Summary from Goodreads:
On a freezing night in January 2013, a hooded assailant hurled acid in the face of the artistic director of the Bolshoi Ballet. The crime, organized by a lead soloist, dragged one of Russia’s most illustrious institutions into scandal. The Bolshoi Theater had been a crown jewel during the reign of the tsars and an emblem of Soviet power throughout the twentieth century. Under Putin in the twenty-first century, it has been called on to preserve a priceless artistic legacy and mirror Russia’s neo-imperial ambitions. The attack and its torrid aftermath underscored the importance of the Bolshoi to the art of ballet, to Russia, and to the world.
The acid attack resonated far beyond the world of ballet, both into Russia’s political infrastructure and, as renowned musicologist Simon Morrison shows in his tour-de-force account, the very core of the Bolshoi’s unparalleled history. With exclusive access to state archives and private sources, Morrison sweeps us through the history of the storied ballet, describing the careers of those onstage as well as off, tracing the political ties that bind the institution to the varying Russian regimes, and detailing the birth of some of the best-loved ballets in the repertoire.
From its disreputable beginnings in 1776 at the hand of a Faustian charlatan, the Bolshoi became a point of pride for the tsarist empire after the defeat of Napoleon in 1812. After the revolution, Moscow was transformed from a merchant town to a global capital, its theater becoming a key site of power. Meetings of the Communist Party were hosted at the Bolshoi, and the Soviet Union was signed into existence on its stage. During the Soviet years, artists struggled with corrosive censorship, while ballet joined chess tournaments and space exploration as points of national pride and Cold War contest. Recently, a $680 million restoration has restored the Bolshoi to its former glory, even as prized talent has departed.
As Morrison reveals in lush and insightful prose, the theater has been bombed, rigged with explosives, and reinforced with cement. Its dancers have suffered unimaginable physical torment to climb the ranks, sometimes for so little money that they kept cows at home whose milk they could sell for food. But the Bolshoi has transcended its own fraught history, surviving 250 years of artistic and political upheaval to define not only Russian culture but also ballet itself. In this sweeping, definitive account, Morrison demonstrates once and for all that, as Russia goes, so goes the Bolshoi Ballet.
Bolshoi Confidential was at the top of my list of galley-gets at BEA. (I mean, come on - I'm "balletbookworm" pretty much anywhere on the Internet.) I wasn't able to get it read for the release date so I saved it for my plane ride to Book Riot Live.
Overall, Bolshoi Confidential is a well-researched book detailing the history of the Bolshoi Ballet in Moscow from its early origins as a motley theatre troupe pre-Napoleonic invasion through the nearly $700 million renovation of the Bolshoi theatre in the 2000s (and the acid attack on artistic director Sergey Filin in 2013). Of particular concentration are the Soviet years, when political ideology forced the artists of the ballet to reject "formalism" (a work's artistic value is determined by its form) for glorification of the realism of the Soviet people. This was an ever-shifting, uncertain, and hard-to-perfect definition since a) that stricture doesn't particularly lend itself to creativity or good art and b) could land the artist in hot water/unemployment/worse depending on the mood or whim of the censor. It really is this push-pull between the Imperial and Soviet histories that creates a lot of the friction that makes for good reading.
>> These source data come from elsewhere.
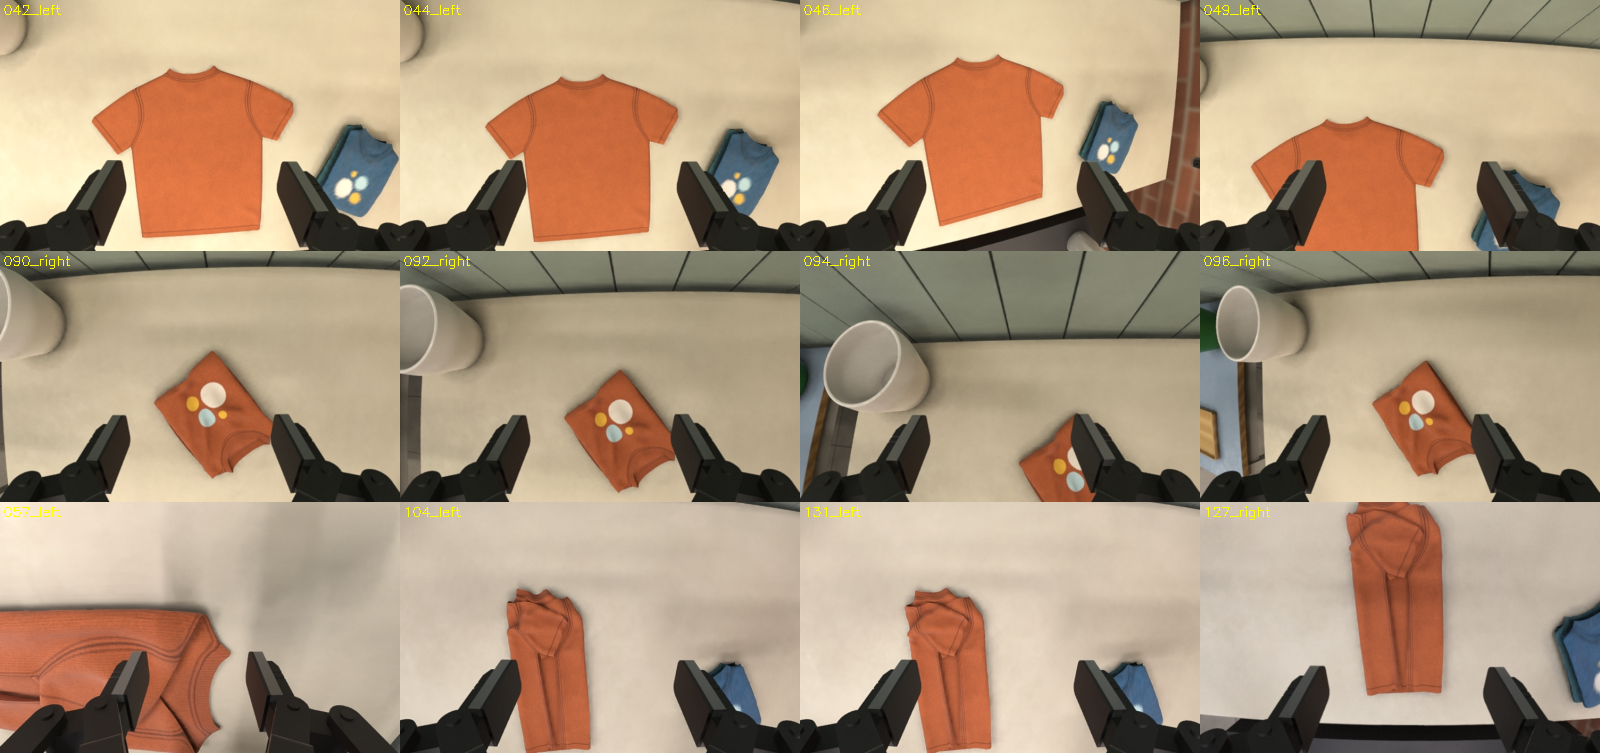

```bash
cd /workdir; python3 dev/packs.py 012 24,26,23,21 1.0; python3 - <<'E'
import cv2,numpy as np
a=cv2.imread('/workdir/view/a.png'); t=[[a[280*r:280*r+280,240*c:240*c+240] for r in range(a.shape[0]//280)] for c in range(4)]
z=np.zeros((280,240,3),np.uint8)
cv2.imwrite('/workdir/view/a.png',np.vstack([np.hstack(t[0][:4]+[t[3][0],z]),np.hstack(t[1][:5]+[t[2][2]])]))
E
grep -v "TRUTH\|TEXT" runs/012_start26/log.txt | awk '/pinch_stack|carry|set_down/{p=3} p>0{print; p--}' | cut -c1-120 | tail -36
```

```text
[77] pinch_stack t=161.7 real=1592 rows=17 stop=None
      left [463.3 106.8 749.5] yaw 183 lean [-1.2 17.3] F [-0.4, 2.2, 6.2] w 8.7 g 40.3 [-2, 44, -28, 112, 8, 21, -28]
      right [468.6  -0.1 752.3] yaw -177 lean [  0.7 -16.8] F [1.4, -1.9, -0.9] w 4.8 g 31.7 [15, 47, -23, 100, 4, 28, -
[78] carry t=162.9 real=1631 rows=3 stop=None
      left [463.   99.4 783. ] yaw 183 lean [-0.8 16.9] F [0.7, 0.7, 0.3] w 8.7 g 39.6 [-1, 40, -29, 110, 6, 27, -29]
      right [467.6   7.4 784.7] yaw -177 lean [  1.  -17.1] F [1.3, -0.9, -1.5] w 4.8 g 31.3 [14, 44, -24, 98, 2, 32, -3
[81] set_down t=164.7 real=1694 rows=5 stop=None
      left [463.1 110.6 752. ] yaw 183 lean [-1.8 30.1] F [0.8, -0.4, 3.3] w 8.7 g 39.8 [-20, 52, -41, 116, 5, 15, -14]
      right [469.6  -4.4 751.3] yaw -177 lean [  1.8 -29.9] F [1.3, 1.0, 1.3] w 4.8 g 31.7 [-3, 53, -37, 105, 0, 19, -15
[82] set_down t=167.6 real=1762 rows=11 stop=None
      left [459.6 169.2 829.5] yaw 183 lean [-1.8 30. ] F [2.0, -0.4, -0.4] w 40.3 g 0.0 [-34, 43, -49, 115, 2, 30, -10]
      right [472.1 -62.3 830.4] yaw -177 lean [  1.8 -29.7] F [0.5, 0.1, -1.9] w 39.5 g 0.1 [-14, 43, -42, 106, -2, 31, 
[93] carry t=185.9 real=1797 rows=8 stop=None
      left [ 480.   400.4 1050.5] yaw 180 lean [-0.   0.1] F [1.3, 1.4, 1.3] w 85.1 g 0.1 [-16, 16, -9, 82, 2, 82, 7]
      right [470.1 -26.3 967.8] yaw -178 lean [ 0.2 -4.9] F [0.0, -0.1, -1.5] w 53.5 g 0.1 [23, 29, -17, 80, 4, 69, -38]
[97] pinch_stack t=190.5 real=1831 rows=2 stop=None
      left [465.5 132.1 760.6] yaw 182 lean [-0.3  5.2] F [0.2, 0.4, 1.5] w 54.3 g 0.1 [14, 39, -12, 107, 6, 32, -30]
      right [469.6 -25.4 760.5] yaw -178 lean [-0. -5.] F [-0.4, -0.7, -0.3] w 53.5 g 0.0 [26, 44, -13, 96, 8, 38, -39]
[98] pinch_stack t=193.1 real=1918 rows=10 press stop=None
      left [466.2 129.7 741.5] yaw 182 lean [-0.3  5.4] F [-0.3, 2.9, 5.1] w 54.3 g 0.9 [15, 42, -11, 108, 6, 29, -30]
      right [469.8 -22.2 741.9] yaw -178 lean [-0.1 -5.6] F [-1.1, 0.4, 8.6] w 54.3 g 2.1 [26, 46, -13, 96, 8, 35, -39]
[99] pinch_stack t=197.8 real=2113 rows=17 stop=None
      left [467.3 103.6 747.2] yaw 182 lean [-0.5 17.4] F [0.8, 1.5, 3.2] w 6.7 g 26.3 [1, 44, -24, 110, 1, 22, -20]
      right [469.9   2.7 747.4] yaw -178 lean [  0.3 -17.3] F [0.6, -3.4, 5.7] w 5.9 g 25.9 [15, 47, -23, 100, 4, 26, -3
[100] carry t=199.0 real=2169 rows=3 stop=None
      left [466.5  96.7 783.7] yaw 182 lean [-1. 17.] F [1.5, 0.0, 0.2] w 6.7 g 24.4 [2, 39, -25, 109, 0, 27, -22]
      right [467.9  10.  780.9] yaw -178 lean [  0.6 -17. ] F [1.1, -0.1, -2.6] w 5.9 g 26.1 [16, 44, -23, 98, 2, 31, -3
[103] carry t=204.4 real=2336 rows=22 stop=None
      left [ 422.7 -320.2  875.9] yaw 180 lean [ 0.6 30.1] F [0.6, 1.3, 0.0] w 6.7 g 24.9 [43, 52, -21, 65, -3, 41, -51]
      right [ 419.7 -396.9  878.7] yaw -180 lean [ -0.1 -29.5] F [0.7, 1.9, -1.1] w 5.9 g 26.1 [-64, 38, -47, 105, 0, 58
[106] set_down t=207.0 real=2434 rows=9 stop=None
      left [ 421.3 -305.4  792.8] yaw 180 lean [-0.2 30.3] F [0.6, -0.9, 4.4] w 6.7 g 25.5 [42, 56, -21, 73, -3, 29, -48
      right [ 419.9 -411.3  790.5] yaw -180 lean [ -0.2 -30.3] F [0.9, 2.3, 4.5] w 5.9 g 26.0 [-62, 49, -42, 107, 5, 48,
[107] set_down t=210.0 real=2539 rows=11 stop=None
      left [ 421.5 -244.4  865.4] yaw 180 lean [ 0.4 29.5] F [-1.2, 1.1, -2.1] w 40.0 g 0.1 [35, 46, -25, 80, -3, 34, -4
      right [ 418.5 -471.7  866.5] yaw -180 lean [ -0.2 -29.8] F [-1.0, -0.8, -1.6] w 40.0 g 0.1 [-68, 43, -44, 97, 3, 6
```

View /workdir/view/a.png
However, it is very obvious that Morrison is not a dance writer, or even a dancer. His descriptions of dance steps or clarifications between the major evolutions of ballet (the introduction of blocked pointe shoes, for instance, or differences between French, Italian, Russian, Bournonville, Cechetti, and Vaganova styles) are muddled or stilted. The section discussing the struggles of Prokofiev, Shostokovitch, and Khatchaturian - all major Russian composers of the 20th century ballet repertoire - is extremely well-written and wonderful to read. Morrison is a professor of music and it shows. But the focus is on the music and less on the dancers. In a book marketed as an inside look at the Bolshoi BALLET, there needed to be more about the actual dancing and dancers. A good read overall, but I needed more.
Dear FTC: I picked up a galley of this book at BEA.